Да разве Государь был против того, чтобы советоваться? Всегда и охотно, но с людьми благожелательными и преданными России, а не с этими озлобленными. Разве партии, узкие своим разумом, своими программами, – способны открыть подлинный путь народу и даже подлинную свободу?
Сколько лет были прения и бои – и всё об этом «ответственном министерстве»! Сколько непримиримостей столкнулось именно на этом камне! Сколько клевет и оскорблений родилось вокруг этого! Сколько совещаний с общественными деятелями, сколько скандалов в Думе.
Но откуда это предположение, что при парламентском министерстве Армия станет лучше воевать?
А на последней зимней конференции ещё и союзники домогались от Николая того же: «ответственного» министерства. (Как будто их это было дело, им не нялось.) И Гурко – добавлял туда же, не то потеряем расположение союзников. И английский генерал при Ставке, на правах государева друга, – писал то же.
Всё – било в одну точку.
Но! – за всё, что случилось с Россией, и за всё, что ещё случится, – ответственен был перед Богом один Государь.
Ибо, как сказано: Народ согрешит – Царь умолит. А Царь согрешит – Народ не умолит.
Только возвышенные эти слова не мог он выговорить Рузскому вот так просто, через стол.
А Рузский всё настойчивей становился и тоном поучительным разъяснял, что дело Государя – лишь царствовать, управлять же должно правительство. Что самодержавия - всё равно уже не существует с 1905 года, при Государственной Думе оно – фикция, и благоразумней пожертвовать им своевременно.

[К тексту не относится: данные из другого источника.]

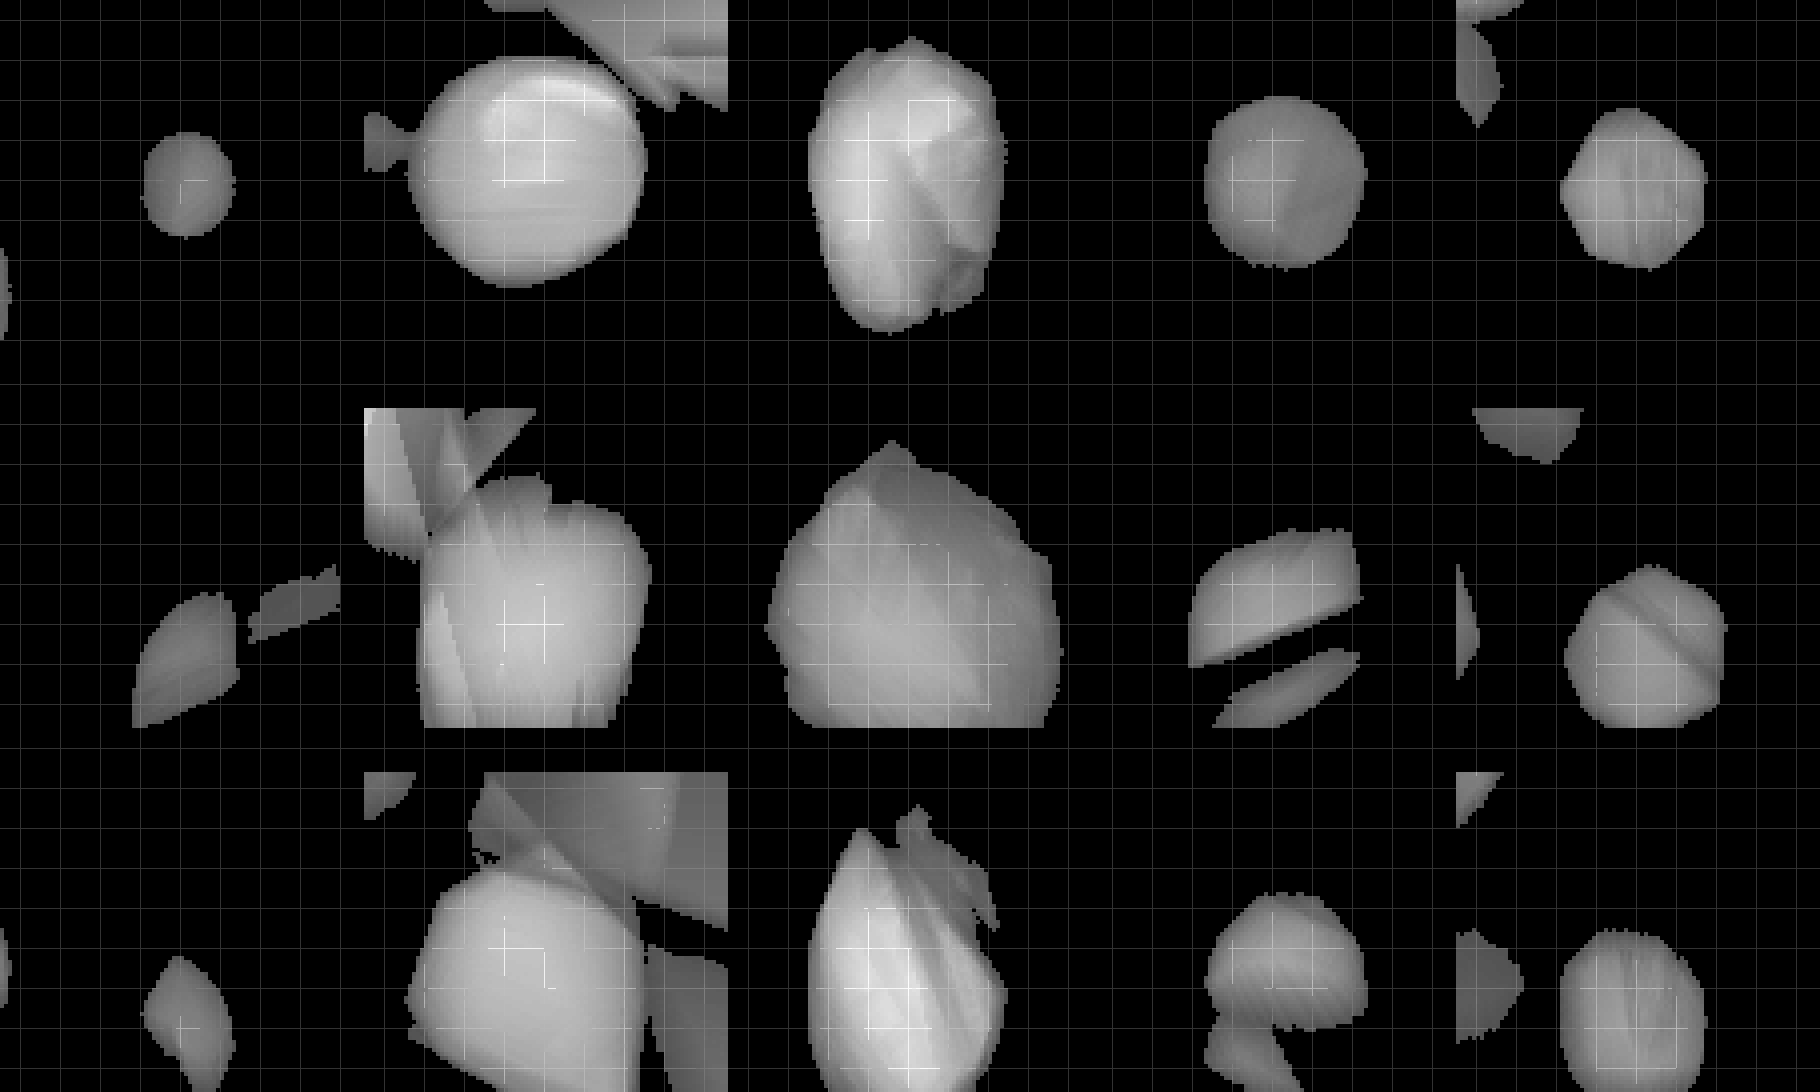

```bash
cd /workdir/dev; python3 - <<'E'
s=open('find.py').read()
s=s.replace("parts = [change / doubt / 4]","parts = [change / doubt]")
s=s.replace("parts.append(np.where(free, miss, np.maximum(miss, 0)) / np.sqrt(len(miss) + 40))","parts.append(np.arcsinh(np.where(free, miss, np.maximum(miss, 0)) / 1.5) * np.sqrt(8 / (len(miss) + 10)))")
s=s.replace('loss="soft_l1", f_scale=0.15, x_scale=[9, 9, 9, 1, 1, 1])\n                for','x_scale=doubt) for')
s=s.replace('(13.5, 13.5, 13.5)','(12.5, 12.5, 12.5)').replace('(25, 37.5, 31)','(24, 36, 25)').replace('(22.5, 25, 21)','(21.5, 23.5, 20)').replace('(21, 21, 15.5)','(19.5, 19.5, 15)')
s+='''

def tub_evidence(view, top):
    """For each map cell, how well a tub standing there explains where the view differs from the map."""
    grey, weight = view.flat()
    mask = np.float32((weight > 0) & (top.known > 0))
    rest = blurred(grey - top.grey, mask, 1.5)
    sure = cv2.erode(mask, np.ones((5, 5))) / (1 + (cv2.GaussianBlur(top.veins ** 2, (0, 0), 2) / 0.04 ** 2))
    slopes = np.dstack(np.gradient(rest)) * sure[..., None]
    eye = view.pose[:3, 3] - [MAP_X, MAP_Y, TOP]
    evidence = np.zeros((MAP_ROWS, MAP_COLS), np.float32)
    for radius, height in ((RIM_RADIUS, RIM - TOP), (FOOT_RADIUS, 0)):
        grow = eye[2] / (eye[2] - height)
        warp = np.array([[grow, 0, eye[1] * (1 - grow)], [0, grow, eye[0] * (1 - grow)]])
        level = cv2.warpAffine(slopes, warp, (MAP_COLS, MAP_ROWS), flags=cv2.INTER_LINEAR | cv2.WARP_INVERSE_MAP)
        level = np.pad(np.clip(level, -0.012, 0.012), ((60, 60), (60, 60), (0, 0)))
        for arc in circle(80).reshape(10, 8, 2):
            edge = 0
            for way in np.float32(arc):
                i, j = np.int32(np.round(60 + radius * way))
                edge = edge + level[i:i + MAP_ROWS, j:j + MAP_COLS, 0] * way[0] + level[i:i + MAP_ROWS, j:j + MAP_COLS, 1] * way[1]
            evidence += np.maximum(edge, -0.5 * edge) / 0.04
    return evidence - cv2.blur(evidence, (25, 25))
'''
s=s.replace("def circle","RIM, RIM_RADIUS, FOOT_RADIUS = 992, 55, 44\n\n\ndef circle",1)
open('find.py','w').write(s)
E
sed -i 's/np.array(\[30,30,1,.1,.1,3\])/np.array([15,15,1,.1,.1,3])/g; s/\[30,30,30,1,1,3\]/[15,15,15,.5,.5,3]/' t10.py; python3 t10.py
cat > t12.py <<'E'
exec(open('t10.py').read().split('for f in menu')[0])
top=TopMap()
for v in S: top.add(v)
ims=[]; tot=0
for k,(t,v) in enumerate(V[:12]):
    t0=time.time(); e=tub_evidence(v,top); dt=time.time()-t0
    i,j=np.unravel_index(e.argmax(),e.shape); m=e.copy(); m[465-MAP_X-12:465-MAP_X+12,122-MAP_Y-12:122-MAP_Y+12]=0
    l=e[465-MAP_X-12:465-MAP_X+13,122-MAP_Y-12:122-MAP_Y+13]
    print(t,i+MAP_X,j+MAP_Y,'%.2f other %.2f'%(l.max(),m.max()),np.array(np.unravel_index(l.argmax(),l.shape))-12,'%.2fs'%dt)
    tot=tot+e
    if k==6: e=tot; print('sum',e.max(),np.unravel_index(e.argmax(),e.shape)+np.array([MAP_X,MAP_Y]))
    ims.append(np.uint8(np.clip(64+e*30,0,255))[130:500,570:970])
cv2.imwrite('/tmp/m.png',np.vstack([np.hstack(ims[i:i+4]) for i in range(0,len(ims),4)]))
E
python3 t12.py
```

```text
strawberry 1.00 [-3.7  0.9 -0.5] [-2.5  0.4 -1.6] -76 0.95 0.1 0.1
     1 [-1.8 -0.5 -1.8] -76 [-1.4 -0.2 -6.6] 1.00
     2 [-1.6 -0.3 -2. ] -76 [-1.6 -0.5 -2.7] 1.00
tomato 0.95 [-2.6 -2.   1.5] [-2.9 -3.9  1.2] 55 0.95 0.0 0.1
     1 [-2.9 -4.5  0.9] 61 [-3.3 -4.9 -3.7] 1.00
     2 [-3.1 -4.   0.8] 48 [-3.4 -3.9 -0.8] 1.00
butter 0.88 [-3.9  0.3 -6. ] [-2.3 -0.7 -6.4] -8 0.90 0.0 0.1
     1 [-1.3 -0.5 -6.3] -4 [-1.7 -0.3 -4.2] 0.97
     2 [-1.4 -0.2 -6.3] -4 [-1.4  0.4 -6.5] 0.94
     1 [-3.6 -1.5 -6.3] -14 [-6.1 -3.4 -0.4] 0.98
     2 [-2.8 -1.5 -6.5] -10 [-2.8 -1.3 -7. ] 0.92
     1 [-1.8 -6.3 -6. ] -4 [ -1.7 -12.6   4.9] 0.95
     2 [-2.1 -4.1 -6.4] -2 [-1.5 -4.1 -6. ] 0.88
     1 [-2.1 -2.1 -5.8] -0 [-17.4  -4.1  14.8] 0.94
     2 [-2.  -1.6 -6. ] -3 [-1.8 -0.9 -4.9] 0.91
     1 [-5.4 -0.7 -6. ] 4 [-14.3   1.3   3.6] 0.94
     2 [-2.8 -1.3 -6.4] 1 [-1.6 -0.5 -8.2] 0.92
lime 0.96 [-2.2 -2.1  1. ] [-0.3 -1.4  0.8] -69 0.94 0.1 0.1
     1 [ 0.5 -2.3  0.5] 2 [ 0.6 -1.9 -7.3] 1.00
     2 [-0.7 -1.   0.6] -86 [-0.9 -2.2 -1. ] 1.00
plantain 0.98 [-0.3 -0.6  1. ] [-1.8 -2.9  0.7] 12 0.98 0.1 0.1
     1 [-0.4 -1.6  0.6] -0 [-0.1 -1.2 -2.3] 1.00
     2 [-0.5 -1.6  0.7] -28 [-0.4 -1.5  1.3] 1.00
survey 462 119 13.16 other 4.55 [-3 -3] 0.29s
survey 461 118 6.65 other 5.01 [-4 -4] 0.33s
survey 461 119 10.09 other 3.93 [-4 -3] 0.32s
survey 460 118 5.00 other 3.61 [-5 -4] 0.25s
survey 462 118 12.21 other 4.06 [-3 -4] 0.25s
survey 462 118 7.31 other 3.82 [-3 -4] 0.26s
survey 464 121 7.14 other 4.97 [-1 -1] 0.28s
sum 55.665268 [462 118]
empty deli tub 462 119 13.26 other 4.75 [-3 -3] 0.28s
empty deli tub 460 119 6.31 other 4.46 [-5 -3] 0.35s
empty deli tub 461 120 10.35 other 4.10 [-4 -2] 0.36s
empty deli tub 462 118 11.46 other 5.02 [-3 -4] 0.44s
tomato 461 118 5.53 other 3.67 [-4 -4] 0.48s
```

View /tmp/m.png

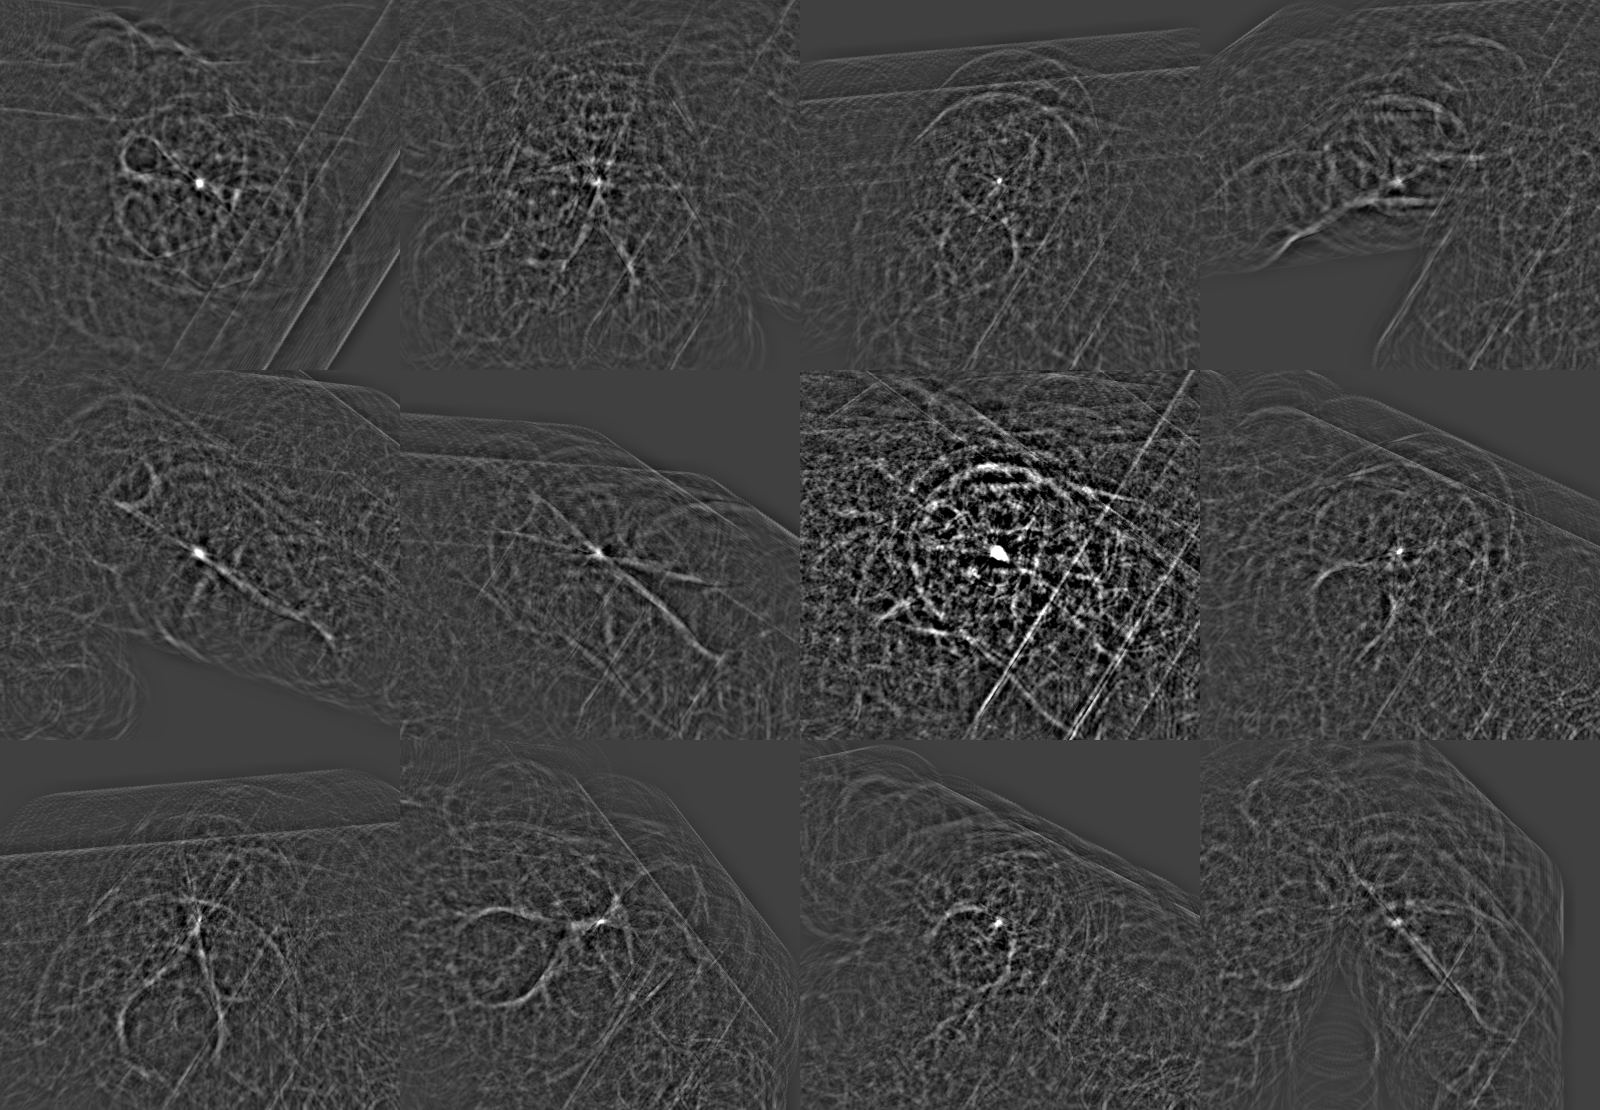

При всём образованном лоске Рузского – проступало в нём что-то тупое. Такой прямоугольный лоб. И неживые накладные уши.
Царствовать, не управляя? Прадед Николай Павлович говорил: могу понять республику, не могу понять представительную монархию, – двусмыслица.
Возражал Государь, что этой формулы он не понимает. Наверно, надо для того переродиться, быть иначе воспитанным. Самому – ему нисколько не нужна власть, он не любит её, нисколько за неё не держится. Но он не может вдруг посчитать, что он не ответственен перед Богом.
Рузский прикрыл за очками веки, как принято прикрывать при упоминании Бога, – кто искренно, кто в насмешку.
И не может Государь сложить с себя ответственность перед русскими людьми. Да как бы он был вправе: передать управление Россией людям, которые к этому не призваны? Которые сегодня, может быть, принесут ей вред, а завтра – уйдут в отставку, – и где тогда вся их ответственность?… Как же можно оставить Россию без верной преемственности? Как сможет Государь смотреть на легкомысленную деятельность таких людей – и притворяться, что не он, монарх, отвечает перед Богом и Россией, но думское голосование? Если он уже ограничил в Девятьсот Пятом свои права или ещё ограничит их сейчас – вся ответственность всё равно остаётся на нём.